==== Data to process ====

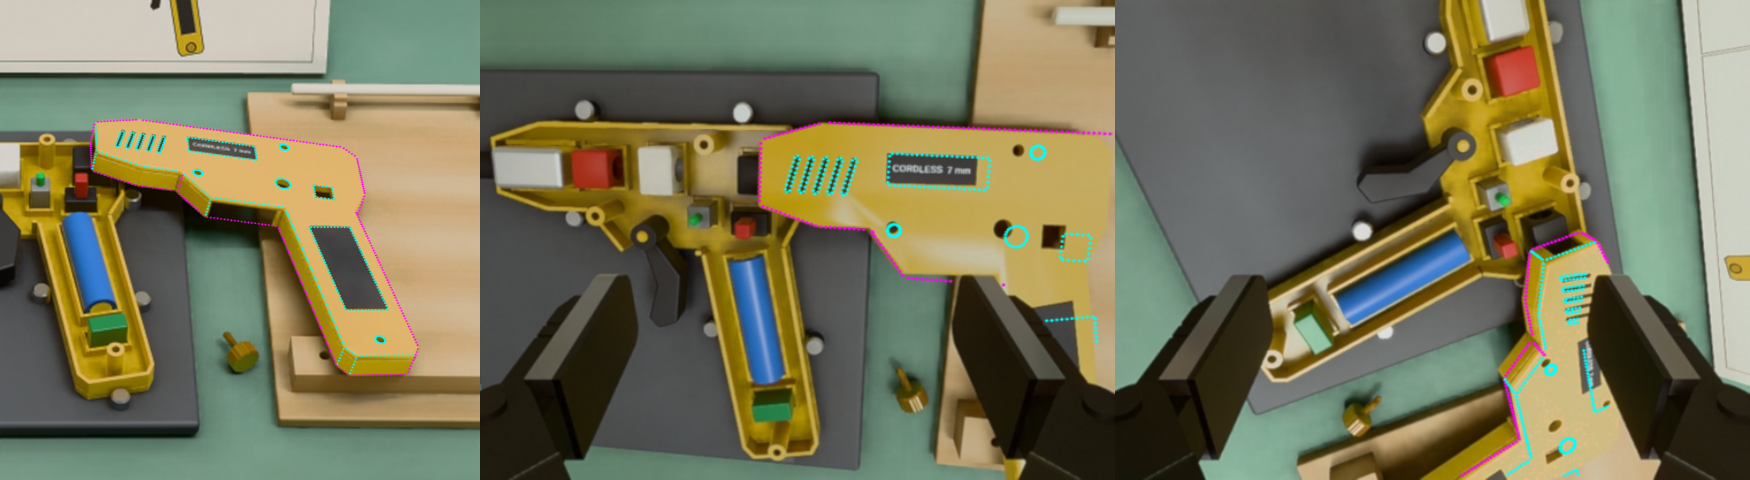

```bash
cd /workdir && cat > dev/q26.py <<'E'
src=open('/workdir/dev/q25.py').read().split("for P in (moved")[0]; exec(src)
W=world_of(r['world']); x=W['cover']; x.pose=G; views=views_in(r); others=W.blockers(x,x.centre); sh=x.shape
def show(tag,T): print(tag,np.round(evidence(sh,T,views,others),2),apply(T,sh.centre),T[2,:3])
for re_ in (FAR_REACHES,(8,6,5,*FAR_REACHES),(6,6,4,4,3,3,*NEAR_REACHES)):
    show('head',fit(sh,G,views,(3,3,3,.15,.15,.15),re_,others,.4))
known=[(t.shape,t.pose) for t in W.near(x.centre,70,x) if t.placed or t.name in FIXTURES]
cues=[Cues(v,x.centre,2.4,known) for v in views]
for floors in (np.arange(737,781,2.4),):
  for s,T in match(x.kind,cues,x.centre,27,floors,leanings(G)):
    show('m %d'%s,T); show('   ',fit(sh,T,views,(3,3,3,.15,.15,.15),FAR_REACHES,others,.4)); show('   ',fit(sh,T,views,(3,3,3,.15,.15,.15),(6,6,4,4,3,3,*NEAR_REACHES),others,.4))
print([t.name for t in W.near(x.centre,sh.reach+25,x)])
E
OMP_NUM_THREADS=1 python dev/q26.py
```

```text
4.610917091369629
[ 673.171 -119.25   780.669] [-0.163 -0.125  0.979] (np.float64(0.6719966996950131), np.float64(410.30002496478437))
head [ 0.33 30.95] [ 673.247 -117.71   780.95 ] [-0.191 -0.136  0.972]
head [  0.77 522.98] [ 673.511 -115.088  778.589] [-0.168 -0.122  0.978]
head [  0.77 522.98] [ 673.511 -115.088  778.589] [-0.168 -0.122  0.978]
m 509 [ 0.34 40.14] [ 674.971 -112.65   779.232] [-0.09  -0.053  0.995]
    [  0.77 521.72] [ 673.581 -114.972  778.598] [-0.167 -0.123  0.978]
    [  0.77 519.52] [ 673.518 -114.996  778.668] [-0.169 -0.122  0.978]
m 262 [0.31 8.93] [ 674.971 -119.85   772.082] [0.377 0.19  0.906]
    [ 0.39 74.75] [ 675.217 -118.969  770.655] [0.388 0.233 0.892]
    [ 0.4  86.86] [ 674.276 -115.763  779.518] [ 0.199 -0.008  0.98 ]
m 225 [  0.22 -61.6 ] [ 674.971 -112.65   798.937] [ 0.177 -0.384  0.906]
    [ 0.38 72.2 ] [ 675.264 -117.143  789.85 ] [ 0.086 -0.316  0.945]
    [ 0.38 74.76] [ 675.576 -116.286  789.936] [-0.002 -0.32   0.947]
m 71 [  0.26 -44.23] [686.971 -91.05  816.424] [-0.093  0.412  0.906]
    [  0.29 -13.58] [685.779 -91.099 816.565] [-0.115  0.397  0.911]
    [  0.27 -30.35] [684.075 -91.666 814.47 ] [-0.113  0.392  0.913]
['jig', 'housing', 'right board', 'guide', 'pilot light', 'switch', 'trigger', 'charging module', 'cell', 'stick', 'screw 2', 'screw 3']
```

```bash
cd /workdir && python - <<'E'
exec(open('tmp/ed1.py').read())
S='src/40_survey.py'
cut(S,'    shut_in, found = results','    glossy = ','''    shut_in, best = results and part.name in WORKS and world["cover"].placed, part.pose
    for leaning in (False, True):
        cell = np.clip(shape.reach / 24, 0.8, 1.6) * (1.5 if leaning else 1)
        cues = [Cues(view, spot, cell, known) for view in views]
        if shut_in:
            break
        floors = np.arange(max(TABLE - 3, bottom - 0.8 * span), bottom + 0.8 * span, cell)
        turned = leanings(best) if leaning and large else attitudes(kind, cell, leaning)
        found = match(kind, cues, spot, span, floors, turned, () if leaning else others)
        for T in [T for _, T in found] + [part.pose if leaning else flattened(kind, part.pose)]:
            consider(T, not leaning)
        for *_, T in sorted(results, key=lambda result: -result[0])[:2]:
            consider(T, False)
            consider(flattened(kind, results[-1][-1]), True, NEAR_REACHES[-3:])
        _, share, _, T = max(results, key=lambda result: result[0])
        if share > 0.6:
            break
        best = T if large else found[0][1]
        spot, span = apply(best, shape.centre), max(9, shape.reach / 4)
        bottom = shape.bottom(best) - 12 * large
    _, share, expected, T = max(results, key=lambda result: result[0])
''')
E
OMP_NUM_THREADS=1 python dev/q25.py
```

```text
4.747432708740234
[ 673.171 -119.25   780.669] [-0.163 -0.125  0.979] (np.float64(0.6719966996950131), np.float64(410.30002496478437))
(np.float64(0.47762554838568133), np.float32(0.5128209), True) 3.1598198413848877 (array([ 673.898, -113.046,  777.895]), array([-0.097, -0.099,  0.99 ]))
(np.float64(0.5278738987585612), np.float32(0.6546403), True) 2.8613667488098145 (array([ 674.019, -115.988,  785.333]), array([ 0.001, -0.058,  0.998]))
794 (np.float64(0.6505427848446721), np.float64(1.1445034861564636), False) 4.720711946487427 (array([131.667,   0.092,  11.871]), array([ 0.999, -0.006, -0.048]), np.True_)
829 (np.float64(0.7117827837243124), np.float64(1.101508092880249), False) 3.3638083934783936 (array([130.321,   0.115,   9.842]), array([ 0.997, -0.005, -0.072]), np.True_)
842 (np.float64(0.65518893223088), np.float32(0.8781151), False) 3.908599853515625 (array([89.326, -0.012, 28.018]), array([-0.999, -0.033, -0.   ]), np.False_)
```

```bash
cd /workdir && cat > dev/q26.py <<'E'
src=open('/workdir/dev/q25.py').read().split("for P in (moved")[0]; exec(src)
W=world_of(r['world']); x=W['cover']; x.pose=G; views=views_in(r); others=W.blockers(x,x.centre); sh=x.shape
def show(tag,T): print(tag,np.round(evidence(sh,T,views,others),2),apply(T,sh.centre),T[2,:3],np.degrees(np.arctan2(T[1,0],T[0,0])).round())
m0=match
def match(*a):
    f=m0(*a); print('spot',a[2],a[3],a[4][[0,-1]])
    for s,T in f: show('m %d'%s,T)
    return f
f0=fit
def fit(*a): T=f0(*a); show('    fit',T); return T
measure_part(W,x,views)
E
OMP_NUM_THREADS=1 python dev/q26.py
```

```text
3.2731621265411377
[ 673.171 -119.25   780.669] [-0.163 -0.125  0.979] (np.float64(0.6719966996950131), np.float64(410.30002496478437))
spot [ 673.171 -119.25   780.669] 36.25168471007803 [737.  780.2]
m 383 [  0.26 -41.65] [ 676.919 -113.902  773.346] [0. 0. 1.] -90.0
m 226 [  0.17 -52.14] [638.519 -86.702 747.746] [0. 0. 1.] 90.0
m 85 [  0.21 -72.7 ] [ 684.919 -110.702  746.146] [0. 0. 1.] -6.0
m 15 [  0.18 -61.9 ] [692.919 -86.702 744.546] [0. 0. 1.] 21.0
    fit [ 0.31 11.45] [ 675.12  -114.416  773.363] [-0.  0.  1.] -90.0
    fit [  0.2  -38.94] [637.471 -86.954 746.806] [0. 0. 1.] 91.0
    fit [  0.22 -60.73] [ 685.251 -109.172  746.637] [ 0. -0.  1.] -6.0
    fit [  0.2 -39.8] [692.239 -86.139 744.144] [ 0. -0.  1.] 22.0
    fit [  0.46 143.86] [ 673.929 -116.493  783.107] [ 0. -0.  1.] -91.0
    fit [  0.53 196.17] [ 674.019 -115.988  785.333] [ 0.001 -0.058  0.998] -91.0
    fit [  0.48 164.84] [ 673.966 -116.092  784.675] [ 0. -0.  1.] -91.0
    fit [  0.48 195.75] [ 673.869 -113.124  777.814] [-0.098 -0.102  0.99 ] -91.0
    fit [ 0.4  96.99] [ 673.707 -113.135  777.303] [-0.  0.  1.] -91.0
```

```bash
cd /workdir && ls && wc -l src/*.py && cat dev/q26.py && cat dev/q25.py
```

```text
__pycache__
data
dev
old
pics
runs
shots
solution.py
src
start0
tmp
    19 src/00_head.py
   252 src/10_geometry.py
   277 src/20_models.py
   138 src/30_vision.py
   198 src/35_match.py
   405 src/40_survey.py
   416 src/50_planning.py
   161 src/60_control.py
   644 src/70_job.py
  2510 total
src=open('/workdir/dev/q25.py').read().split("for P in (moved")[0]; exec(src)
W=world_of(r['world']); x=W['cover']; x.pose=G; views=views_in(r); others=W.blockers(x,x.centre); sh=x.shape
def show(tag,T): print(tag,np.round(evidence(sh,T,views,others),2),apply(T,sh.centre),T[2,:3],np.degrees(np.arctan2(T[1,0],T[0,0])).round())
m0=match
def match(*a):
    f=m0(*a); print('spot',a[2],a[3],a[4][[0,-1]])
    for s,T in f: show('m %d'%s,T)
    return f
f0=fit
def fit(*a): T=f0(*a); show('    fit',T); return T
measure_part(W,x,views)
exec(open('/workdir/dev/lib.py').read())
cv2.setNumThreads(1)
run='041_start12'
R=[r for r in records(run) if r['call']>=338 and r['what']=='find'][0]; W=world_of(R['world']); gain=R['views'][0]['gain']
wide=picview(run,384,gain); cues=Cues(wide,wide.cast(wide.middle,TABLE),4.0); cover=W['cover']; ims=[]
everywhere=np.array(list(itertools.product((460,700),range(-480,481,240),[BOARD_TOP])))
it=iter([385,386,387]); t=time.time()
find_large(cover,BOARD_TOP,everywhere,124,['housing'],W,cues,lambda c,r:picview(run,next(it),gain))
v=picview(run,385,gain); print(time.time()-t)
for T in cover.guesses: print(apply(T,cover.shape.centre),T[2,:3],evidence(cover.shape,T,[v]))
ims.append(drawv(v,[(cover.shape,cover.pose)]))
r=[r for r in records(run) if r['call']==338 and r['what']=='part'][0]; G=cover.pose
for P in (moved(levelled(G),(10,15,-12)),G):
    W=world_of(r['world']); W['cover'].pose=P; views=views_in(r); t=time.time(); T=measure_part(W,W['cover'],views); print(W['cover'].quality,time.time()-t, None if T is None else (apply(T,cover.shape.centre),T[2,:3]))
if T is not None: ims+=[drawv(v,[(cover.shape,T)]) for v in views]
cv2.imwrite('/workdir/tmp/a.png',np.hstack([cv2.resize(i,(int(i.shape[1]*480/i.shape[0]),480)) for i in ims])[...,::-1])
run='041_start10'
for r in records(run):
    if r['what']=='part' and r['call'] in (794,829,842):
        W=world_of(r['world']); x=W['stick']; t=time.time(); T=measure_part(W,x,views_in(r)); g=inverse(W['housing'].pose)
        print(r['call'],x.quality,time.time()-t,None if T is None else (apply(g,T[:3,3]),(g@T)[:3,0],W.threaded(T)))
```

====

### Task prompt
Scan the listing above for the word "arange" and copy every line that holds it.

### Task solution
for floors in (np.arange(737,781,2.4),):
        floors = np.arange(max(TABLE - 3, bottom - 0.8 * span), bottom + 0.8 * span, cell)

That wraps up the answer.